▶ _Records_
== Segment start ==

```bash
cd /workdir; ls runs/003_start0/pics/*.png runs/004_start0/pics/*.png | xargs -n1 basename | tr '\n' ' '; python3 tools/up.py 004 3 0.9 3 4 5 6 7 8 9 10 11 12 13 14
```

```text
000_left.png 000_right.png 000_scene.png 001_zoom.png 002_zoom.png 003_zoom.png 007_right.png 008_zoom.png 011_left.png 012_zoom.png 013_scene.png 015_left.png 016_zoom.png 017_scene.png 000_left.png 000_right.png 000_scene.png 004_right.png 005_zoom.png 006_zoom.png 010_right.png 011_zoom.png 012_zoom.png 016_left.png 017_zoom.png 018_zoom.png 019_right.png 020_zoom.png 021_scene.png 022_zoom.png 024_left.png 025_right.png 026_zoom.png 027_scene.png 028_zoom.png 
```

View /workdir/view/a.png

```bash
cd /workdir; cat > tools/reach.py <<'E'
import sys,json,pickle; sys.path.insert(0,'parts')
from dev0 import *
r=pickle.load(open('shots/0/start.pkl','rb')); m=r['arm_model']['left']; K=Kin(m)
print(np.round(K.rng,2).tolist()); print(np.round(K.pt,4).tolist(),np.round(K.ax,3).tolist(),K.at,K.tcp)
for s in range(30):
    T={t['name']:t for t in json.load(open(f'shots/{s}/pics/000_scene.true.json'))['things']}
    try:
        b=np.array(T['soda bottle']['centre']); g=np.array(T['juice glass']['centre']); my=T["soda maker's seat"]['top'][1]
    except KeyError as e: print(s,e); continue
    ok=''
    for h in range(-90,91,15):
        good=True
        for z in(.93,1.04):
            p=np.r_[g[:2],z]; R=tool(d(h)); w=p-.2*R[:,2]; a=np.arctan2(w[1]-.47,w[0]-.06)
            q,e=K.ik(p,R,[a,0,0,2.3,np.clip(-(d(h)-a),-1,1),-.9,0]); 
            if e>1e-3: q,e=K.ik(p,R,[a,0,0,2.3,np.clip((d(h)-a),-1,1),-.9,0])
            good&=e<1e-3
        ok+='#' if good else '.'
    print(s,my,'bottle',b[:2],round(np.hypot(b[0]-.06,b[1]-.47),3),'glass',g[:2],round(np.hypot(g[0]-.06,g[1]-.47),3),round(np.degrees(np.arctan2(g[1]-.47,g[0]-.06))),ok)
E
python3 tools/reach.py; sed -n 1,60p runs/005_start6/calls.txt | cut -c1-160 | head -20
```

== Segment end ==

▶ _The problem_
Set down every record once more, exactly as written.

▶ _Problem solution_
```bash
cd /workdir; ls runs/003_start0/pics/*.png runs/004_start0/pics/*.png | xargs -n1 basename | tr '\n' ' '; python3 tools/up.py 004 3 0.9 3 4 5 6 7 8 9 10 11 12 13 14
```

```text
000_left.png 000_right.png 000_scene.png 001_zoom.png 002_zoom.png 003_zoom.png 007_right.png 008_zoom.png 011_left.png 012_zoom.png 013_scene.png 015_left.png 016_zoom.png 017_scene.png 000_left.png 000_right.png 000_scene.png 004_right.png 005_zoom.png 006_zoom.png 010_right.png 011_zoom.png 012_zoom.png 016_left.png 017_zoom.png 018_zoom.png 019_right.png 020_zoom.png 021_scene.png 022_zoom.png 024_left.png 025_right.png 026_zoom.png 027_scene.png 028_zoom.png 
```

View /workdir/view/a.png

```bash
cd /workdir; cat > tools/reach.py <<'E'
import sys,json,pickle; sys.path.insert(0,'parts')
from dev0 import *
r=pickle.load(open('shots/0/start.pkl','rb')); m=r['arm_model']['left']; K=Kin(m)
print(np.round(K.rng,2).tolist()); print(np.round(K.pt,4).tolist(),np.round(K.ax,3).tolist(),K.at,K.tcp)
for s in range(30):
    T={t['name']:t for t in json.load(open(f'shots/{s}/pics/000_scene.true.json'))['things']}
    try:
        b=np.array(T['soda bottle']['centre']); g=np.array(T['juice glass']['centre']); my=T["soda maker's seat"]['top'][1]
    except KeyError as e: print(s,e); continue
    ok=''
    for h in range(-90,91,15):
        good=True
        for z in(.93,1.04):
            p=np.r_[g[:2],z]; R=tool(d(h)); w=p-.2*R[:,2]; a=np.arctan2(w[1]-.47,w[0]-.06)
            q,e=K.ik(p,R,[a,0,0,2.3,np.clip(-(d(h)-a),-1,1),-.9,0]); 
            if e>1e-3: q,e=K.ik(p,R,[a,0,0,2.3,np.clip((d(h)-a),-1,1),-.9,0])
            good&=e<1e-3
        ok+='#' if good else '.'
    print(s,my,'bottle',b[:2],round(np.hypot(b[0]-.06,b[1]-.47),3),'glass',g[:2],round(np.hypot(g[0]-.06,g[1]-.47),3),round(np.degrees(np.arctan2(g[1]-.47,g[0]-.06))),ok)
E
python3 tools/reach.py; sed -n 1,60p runs/005_start6/calls.txt | cut -c1-160 | head -20
```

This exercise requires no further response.